If in program exist a bug then the best that program can do is crash. Exception is a good conception for error handling, but is useless in C++ implementation, 'cause we do not know where the problem happens. That mean catching of exception is useless, because additional information is so small that better allow program simple crash.
This is the main reason that even in debug mode exception is used not often.

PROBLEM is no standard on it about providing to user backtrace.
Operation system can get stack trace when exception was used. We can implement getting stack trace even in dummy implementation by adding to every function in compile time meta information with name of this function and code that will put this name in stack object that implicitly exists from starting the program. We can add scpecial flag BACK_TRACE or BTRACE.

Sorry for straightforward speech but I tired. In we can implement backtrace, but are thinking about coroutine. Without strong base we cannot implement something good.

Thanks,
Best regards.


The idea has merit to me. But why is debug mode anything other than slightly relevant to tbe proposal let alone a reason to derail it? Even if debug mode is relevant, won't the Standard have to wakeup to debug mode anyway for Contracts, so what's the big deal?

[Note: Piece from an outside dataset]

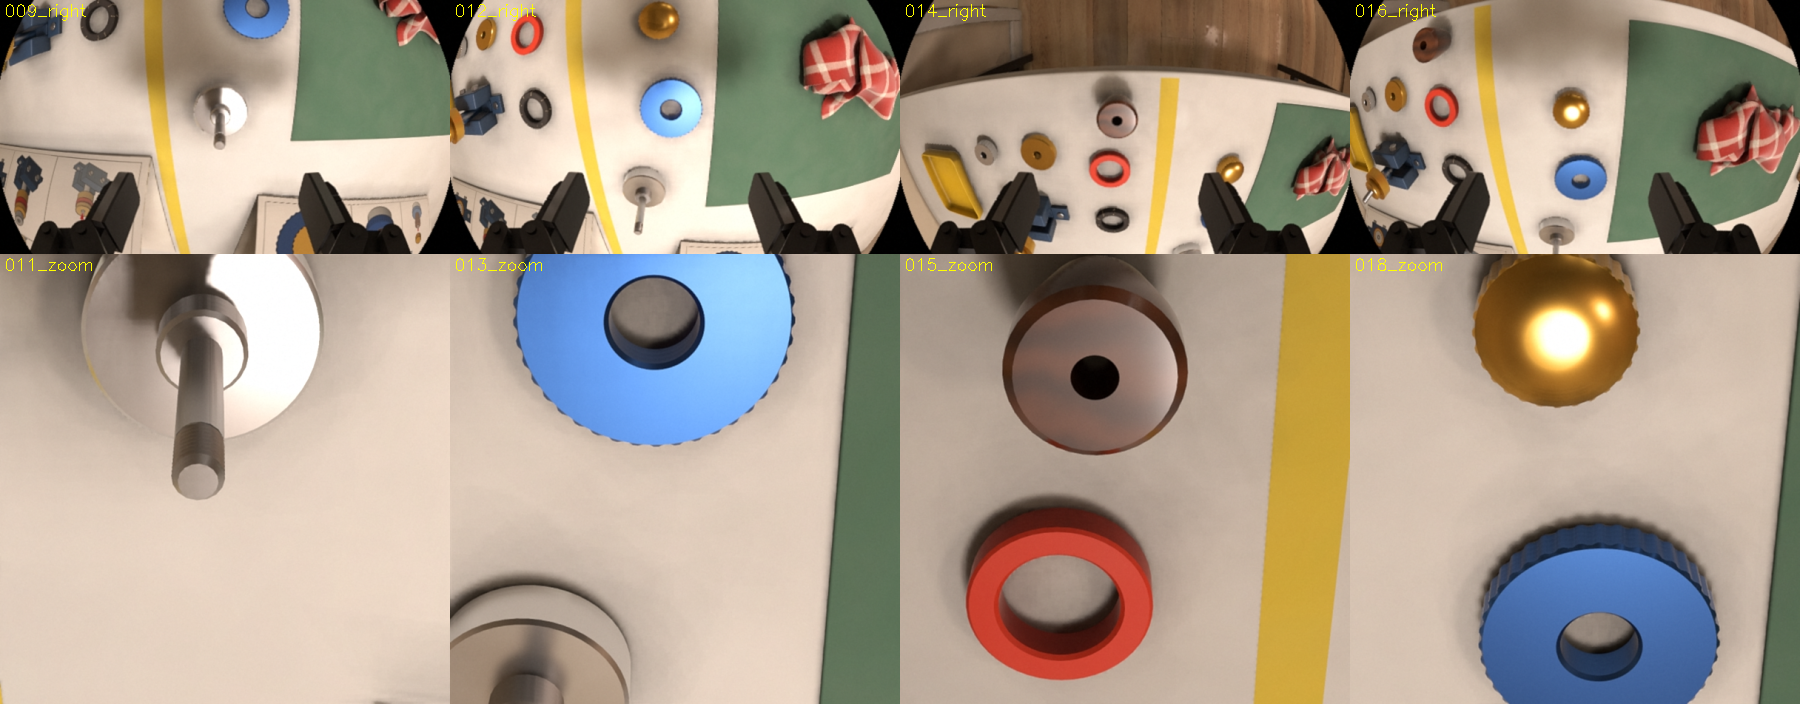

So why can't the Standard suggest something like what the OP says e.g.: "if BTRACE is defined as 1, the compiler might emit extra trace information that might aid debugging. If that information is generated, an exit via an unhandled exception will cause std::dump_stacktrace to be automatically called. If BTRACE==0 or not defined, std::dump_stacktrace will not be called."


Enabling the facility in "release mode" seems to be another reason why debug mode seems mostly irrelevant to the debate.


If this means someone could configure a program to get a basic stack trace on program failure and also be able to dump that on demand and all without having to know anything special about the platform or compiler or debug options and without a lot of stress on vendors to power it, what's so unreasonable?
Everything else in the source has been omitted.